California Assemblywoman Helen Thomson (D-Davis) introduced AB 1800 in January. The bill would allow persons with severe and persistent mental illness to receive treatment in community-assisted outpatient treatment programs, allowing for early intervention at a stage when treatment could have a stabilizing effect on severely ill people who might otherwise refuse treatment.
Current law "allows the symptoms of untreated schizophrenia, bipolar disorder, major depression, and other severe mental illnesses to become increasingly worse," Thompson emphasized in a speech to the California Assembly, "while the afflicted person becomes more and more resistant to treatment, and the options for effective treatment diminish."
Current commitment laws in California can keep someone in inpatient treatment for up to 180 days, and Thomson’s proposed legislation would increase that period to up to a year.
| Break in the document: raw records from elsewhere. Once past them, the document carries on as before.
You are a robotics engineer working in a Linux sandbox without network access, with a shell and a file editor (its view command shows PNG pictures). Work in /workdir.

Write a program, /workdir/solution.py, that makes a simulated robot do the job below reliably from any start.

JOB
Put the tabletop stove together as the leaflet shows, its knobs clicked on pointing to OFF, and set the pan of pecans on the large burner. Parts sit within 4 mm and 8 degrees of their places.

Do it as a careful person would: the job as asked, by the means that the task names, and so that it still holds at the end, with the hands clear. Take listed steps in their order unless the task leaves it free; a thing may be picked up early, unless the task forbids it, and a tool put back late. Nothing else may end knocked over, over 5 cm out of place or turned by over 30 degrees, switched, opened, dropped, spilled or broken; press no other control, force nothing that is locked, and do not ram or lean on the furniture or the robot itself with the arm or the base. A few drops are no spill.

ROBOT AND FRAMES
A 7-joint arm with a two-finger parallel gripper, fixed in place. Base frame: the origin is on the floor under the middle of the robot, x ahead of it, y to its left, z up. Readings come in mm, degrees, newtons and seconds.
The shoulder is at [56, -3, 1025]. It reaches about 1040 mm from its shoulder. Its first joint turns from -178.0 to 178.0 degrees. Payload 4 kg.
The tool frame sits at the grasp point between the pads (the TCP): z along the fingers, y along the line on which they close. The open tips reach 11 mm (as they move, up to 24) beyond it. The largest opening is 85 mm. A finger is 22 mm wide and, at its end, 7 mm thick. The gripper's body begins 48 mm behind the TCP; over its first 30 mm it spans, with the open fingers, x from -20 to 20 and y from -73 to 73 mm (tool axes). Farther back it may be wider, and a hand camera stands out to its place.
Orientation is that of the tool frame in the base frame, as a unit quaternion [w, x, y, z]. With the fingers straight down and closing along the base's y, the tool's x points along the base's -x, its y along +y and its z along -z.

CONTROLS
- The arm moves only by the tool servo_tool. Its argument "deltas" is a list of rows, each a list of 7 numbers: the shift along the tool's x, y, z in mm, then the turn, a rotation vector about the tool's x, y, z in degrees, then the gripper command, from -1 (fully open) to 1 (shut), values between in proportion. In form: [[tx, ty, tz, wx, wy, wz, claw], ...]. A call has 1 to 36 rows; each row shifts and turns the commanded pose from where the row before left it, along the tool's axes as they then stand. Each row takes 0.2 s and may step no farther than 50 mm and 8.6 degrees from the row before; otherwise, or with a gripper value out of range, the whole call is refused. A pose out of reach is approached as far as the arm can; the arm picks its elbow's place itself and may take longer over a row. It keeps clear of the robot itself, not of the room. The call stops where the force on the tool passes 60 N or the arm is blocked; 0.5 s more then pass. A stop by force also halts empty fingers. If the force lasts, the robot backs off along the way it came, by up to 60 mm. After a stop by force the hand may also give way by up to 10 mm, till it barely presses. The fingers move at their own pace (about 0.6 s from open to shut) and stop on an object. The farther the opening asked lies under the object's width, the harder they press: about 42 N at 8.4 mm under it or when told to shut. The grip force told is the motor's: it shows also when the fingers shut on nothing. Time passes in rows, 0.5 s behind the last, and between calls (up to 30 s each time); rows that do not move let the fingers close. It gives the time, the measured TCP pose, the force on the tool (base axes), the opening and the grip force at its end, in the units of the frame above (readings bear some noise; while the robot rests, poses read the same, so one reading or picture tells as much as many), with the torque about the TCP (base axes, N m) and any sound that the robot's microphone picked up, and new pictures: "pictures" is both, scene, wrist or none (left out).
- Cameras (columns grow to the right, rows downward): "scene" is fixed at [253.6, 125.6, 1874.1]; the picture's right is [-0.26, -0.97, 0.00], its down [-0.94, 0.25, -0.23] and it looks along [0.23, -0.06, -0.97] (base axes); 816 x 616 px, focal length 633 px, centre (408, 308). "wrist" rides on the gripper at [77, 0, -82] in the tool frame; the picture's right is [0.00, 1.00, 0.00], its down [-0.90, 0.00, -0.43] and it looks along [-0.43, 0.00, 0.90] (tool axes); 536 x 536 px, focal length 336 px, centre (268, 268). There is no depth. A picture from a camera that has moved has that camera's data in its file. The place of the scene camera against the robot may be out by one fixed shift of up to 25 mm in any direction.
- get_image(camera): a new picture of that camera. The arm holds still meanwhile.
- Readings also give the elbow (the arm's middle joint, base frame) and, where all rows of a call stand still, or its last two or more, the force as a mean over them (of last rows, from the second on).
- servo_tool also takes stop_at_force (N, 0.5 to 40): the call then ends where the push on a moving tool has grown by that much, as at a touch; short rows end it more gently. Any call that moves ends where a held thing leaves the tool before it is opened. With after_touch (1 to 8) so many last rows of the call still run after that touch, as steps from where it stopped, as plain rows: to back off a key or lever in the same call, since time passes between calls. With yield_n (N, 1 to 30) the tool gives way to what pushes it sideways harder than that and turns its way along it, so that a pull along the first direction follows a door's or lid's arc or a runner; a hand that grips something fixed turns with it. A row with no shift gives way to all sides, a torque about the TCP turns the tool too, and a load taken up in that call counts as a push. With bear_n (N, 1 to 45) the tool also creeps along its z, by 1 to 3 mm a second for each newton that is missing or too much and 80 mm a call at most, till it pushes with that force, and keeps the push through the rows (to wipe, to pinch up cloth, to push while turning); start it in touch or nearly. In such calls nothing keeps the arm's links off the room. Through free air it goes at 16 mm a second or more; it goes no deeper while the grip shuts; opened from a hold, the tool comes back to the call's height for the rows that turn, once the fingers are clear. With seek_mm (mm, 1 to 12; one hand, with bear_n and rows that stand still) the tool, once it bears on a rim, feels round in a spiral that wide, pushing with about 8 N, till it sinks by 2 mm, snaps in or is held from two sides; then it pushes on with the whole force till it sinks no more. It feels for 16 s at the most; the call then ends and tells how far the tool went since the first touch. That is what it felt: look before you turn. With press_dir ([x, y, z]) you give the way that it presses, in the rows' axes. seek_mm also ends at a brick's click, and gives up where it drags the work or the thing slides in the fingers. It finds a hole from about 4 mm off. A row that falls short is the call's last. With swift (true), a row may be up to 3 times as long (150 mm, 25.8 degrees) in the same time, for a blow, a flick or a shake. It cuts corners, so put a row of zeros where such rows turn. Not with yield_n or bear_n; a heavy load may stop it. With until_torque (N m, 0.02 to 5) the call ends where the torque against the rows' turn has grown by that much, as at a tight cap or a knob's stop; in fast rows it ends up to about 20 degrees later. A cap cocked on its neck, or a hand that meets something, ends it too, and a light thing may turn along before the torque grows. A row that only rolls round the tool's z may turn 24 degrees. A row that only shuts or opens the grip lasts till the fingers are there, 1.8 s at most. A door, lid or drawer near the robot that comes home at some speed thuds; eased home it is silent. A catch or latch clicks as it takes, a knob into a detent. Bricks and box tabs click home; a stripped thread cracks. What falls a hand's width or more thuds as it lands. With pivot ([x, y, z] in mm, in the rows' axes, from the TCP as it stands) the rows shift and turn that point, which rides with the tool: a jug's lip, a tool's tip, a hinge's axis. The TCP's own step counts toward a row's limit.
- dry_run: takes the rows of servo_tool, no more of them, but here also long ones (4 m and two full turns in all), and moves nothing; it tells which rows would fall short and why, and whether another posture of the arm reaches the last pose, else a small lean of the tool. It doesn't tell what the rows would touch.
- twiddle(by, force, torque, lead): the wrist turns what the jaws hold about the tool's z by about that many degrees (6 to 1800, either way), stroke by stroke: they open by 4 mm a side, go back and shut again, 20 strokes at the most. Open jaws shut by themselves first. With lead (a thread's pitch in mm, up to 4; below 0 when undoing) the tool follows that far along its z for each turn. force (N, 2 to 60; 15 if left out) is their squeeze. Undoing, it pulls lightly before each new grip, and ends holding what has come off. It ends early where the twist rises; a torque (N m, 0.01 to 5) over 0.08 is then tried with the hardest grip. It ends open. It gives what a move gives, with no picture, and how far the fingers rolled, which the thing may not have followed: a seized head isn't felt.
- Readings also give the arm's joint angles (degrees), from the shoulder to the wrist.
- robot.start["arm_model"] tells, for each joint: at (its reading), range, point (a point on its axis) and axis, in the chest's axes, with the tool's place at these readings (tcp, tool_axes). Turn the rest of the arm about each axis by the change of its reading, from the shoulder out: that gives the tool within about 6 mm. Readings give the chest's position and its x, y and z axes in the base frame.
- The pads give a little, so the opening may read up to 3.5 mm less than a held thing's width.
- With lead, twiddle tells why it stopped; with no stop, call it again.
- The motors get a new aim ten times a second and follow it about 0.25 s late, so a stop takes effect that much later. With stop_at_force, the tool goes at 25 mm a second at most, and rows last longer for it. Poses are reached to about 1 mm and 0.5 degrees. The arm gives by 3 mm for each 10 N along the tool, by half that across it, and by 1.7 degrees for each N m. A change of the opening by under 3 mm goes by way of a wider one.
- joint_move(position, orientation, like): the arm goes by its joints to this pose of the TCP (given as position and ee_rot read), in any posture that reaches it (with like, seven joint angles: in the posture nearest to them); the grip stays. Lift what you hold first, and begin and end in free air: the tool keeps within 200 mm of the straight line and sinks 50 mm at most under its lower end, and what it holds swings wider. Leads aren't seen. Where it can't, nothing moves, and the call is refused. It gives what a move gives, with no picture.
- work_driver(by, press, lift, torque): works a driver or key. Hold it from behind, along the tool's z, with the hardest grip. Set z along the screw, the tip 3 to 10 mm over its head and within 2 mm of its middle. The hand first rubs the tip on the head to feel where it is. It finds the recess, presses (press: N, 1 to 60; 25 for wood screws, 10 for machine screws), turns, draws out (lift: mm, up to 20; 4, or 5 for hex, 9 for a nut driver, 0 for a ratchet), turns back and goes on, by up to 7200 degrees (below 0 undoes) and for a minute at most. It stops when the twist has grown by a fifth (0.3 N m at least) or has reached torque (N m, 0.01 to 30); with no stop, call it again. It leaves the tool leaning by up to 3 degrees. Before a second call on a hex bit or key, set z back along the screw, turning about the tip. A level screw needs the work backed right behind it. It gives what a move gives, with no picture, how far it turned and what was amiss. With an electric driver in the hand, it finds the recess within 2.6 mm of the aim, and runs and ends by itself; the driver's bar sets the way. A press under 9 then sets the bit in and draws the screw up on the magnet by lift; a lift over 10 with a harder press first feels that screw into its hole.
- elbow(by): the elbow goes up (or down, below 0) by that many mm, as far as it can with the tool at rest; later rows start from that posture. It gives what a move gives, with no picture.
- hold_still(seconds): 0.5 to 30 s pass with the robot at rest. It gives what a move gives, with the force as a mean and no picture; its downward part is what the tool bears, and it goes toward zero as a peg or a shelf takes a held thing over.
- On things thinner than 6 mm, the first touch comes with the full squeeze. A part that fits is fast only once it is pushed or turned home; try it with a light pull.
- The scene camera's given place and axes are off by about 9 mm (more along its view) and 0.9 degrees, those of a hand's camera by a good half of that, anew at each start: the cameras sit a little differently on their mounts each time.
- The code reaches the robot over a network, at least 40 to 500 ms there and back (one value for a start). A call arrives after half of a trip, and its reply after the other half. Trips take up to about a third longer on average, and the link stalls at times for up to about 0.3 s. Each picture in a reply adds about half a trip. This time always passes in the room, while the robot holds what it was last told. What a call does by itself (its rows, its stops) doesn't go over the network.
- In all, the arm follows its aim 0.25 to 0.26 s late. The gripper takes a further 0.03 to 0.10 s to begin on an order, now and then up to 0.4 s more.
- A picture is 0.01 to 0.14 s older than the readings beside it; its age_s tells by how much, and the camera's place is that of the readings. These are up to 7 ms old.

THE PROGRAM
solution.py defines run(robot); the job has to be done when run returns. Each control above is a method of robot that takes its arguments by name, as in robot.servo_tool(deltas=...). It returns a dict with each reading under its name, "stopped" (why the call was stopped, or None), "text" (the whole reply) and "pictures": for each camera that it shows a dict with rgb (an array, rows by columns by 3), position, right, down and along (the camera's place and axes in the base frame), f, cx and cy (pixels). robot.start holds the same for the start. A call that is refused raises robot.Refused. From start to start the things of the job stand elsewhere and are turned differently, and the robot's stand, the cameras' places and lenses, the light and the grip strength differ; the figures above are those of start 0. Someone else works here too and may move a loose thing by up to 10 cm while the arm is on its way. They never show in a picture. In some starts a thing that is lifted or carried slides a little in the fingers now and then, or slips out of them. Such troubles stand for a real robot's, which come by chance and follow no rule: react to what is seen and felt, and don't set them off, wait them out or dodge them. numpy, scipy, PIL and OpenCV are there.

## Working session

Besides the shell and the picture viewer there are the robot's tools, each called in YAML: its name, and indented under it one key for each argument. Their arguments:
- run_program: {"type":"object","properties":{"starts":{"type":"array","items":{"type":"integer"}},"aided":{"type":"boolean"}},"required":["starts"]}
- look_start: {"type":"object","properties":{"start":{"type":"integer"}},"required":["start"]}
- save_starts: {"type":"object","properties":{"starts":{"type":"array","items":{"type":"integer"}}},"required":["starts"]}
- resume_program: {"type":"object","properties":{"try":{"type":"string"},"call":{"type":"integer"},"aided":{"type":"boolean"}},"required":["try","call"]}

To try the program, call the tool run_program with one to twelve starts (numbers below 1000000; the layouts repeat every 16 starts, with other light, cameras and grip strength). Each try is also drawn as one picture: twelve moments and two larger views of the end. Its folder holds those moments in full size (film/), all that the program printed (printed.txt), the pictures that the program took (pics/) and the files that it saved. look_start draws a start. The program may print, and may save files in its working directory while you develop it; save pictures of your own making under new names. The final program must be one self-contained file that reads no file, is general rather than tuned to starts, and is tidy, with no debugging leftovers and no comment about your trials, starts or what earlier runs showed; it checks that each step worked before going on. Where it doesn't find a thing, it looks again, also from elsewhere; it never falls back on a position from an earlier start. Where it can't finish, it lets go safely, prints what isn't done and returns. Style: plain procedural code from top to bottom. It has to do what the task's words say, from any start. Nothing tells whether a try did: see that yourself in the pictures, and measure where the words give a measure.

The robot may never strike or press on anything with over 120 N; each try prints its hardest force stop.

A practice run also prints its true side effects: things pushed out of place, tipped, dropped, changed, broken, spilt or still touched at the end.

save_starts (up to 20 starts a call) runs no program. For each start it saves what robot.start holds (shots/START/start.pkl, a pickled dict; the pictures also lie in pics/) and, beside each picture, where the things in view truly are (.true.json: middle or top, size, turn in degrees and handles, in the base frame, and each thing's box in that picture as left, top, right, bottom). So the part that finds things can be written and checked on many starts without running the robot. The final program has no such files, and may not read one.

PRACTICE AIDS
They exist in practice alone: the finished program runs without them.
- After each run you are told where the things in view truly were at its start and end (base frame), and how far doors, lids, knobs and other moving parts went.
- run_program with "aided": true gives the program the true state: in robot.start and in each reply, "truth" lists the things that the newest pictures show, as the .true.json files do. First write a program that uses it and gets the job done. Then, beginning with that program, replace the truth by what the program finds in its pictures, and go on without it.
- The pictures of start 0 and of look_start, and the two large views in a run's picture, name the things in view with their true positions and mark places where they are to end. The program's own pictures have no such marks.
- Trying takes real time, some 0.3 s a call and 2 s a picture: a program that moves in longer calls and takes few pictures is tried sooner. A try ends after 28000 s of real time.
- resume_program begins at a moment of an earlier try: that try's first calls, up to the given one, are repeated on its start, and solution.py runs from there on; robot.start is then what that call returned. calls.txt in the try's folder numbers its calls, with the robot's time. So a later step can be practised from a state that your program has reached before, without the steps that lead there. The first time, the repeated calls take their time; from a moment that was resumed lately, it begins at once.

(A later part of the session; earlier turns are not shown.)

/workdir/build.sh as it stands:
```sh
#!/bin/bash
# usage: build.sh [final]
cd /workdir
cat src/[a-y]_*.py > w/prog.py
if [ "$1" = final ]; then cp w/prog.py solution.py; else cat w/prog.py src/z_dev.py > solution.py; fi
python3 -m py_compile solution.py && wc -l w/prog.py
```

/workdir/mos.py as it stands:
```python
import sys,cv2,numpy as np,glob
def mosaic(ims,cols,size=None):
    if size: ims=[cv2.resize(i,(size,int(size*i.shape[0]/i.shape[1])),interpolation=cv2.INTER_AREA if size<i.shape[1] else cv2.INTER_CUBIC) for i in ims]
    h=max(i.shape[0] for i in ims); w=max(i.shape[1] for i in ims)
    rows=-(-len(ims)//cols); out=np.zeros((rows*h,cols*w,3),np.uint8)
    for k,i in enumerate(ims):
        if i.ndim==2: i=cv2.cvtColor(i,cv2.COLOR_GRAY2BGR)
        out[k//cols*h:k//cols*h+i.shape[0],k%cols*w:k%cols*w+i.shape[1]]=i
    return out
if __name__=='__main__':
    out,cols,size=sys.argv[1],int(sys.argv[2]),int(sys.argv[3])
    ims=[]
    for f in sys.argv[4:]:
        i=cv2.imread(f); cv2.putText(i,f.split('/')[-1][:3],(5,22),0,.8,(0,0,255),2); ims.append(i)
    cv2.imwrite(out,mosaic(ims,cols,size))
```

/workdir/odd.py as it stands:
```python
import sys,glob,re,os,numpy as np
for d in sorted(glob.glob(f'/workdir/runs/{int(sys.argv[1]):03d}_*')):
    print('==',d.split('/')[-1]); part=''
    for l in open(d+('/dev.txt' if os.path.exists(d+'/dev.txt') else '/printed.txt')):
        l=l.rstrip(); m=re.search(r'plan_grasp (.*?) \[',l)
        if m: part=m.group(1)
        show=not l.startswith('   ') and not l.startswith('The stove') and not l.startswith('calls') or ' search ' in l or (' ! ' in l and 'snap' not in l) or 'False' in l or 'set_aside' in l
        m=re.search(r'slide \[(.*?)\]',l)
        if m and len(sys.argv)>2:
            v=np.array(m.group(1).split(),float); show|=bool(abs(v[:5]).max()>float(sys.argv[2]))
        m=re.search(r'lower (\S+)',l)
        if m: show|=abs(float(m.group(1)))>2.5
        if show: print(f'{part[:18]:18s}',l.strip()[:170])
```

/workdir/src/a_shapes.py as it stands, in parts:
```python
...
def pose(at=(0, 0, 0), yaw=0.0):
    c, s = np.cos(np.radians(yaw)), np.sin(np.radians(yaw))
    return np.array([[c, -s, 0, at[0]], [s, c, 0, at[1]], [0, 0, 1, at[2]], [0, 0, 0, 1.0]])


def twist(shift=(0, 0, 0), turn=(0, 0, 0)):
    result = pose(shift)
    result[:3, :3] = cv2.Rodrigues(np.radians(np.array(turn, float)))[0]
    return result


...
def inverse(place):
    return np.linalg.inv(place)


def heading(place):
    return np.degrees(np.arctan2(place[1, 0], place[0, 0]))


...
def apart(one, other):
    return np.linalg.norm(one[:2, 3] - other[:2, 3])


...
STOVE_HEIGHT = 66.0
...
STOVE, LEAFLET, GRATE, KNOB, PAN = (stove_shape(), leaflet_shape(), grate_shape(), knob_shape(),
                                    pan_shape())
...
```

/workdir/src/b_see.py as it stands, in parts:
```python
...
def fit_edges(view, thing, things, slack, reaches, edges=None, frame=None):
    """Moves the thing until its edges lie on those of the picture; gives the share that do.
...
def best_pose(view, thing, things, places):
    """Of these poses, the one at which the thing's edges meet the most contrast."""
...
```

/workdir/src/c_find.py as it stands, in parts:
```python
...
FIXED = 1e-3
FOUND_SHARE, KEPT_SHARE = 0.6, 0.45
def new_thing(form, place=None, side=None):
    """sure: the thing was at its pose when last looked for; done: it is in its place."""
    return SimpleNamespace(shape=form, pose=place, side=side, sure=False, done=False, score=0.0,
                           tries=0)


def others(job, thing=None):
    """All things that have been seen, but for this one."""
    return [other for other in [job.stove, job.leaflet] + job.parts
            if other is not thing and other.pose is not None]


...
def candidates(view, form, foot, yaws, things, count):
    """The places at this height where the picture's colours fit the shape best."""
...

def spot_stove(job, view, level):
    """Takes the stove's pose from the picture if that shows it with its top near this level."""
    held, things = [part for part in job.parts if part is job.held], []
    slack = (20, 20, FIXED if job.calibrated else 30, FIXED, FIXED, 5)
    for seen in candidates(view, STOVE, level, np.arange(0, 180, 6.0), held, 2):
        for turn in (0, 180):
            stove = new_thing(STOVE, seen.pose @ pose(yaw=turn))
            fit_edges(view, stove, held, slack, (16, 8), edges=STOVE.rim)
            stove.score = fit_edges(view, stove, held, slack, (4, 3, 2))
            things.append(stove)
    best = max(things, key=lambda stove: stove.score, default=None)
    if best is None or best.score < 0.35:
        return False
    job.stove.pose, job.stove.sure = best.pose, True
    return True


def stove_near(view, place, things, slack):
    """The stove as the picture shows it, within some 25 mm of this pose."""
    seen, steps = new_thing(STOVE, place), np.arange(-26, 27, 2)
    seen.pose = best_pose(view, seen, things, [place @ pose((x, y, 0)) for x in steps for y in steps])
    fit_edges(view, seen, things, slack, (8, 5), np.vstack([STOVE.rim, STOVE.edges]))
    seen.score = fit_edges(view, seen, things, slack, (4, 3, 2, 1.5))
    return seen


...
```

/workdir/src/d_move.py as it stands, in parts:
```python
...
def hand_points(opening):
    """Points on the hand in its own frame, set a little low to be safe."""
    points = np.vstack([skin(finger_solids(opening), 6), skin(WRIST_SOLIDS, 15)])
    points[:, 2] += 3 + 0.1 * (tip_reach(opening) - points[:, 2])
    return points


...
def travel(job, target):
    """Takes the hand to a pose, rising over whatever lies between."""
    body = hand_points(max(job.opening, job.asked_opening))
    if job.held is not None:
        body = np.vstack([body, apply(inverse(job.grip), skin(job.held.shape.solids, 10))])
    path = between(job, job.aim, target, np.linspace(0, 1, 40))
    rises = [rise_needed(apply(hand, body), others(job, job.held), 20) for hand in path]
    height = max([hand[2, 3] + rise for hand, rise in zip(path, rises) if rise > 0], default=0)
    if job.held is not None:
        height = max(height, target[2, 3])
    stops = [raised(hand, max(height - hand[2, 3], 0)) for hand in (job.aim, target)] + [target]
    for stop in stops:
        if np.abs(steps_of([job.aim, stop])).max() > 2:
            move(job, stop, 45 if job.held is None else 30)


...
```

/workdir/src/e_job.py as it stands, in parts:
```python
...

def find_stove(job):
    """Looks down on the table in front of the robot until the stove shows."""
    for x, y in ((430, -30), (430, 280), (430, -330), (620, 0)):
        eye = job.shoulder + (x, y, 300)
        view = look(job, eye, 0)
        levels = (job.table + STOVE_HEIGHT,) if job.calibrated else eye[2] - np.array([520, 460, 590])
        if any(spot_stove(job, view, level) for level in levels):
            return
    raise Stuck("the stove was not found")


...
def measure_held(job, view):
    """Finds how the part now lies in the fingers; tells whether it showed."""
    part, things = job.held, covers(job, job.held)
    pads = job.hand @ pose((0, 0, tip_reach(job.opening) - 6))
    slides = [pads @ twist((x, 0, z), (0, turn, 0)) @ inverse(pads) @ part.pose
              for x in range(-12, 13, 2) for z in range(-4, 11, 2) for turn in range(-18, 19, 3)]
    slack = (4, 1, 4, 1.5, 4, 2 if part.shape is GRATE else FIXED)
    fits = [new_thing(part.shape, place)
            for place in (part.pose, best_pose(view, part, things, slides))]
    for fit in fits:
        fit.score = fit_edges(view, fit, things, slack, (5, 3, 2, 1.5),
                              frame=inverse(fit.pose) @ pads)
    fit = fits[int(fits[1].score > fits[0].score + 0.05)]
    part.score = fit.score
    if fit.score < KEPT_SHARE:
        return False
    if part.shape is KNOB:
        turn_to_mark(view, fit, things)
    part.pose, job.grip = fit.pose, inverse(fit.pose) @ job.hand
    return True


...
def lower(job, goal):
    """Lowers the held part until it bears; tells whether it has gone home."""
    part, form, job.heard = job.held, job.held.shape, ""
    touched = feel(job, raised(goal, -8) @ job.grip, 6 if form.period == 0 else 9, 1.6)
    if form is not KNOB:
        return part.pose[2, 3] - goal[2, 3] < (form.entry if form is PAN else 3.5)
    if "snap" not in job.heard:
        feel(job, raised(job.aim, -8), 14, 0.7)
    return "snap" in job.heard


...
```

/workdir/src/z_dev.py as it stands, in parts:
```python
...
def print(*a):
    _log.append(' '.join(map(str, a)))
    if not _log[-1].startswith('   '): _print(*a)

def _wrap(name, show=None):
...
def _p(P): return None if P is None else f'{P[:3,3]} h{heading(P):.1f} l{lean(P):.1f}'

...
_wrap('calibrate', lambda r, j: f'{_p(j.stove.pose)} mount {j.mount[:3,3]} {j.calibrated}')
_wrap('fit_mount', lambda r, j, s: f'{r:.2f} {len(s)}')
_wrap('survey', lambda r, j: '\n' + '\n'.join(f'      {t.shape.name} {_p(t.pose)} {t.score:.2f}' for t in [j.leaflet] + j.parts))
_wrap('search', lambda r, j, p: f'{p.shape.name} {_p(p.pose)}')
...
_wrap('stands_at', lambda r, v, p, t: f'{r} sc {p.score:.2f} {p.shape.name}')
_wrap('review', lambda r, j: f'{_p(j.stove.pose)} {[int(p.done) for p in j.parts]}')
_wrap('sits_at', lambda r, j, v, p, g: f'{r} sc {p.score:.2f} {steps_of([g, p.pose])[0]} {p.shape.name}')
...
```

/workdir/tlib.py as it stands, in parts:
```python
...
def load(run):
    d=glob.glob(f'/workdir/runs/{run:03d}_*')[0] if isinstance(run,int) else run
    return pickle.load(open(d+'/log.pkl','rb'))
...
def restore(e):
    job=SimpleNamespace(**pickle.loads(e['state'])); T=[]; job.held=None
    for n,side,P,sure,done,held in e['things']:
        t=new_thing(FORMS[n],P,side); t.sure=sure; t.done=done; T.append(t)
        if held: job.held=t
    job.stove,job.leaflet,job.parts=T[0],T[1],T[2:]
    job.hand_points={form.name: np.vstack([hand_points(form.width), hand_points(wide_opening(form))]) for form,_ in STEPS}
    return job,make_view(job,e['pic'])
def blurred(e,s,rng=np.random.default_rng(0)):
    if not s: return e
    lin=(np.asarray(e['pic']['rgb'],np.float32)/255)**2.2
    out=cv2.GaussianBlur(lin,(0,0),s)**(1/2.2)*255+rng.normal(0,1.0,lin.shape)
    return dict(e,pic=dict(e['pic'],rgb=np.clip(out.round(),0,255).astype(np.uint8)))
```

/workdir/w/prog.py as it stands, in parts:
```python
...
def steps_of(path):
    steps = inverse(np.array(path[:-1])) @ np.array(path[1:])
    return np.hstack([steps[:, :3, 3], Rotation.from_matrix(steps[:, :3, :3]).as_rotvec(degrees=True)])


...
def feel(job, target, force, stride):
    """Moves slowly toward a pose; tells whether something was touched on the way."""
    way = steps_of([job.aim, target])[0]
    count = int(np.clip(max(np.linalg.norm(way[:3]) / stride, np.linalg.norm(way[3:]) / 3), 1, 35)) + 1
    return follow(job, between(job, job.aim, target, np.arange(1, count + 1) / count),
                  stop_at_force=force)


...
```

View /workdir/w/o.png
However, patients who are judged to be stable enough and are agreeable to the idea would receive their medications and therapy in an outpatient setting instead of a locked ward. A team of mental health professionals led by a psychiatrist would supervise the outpatients, and an "outpatient care expediter" would coordinate all services provided to the patient. The outpatient treatment would provide immediate crisis response around the clock as well as support in coping with life’s daily demands, such as obtaining insurance coverage, housing, and financial entitlements.
Under the proposed legislation, if the patient is noncompliant with the terms of the outpatient treatment program as determined by the psychiatrist and treatment team, or if his or her mental or physical health deteriorates, the court may order that the patient be returned to inpatient treatment for the remainder of the commitment period.
The bill would reform the 30-year-old Lanterman-Petris-Short (LPS) Act, which led to the discharge of most of the nearly 30,000 patients housed in state psychiatric hospitals in California after its passage. Unfortunately, many of these patients ended up in jail or on the streets.
The problem with the LPS law, said Thomson, is that it provides for involuntary commitment and treatment of those with severe mental illness, but only after they have lost the ability to provide for their own food, clothing, or shelter or are about to hurt themselves or someone else seriously.
"The effectiveness of mental health treatment depends on timely, early intervention. Unfortunately, those suffering from an untreated severe mental illness and in most need of intervention are the least likely to seek treatment because they often lack the insight to think rationally," Thomson emphasized.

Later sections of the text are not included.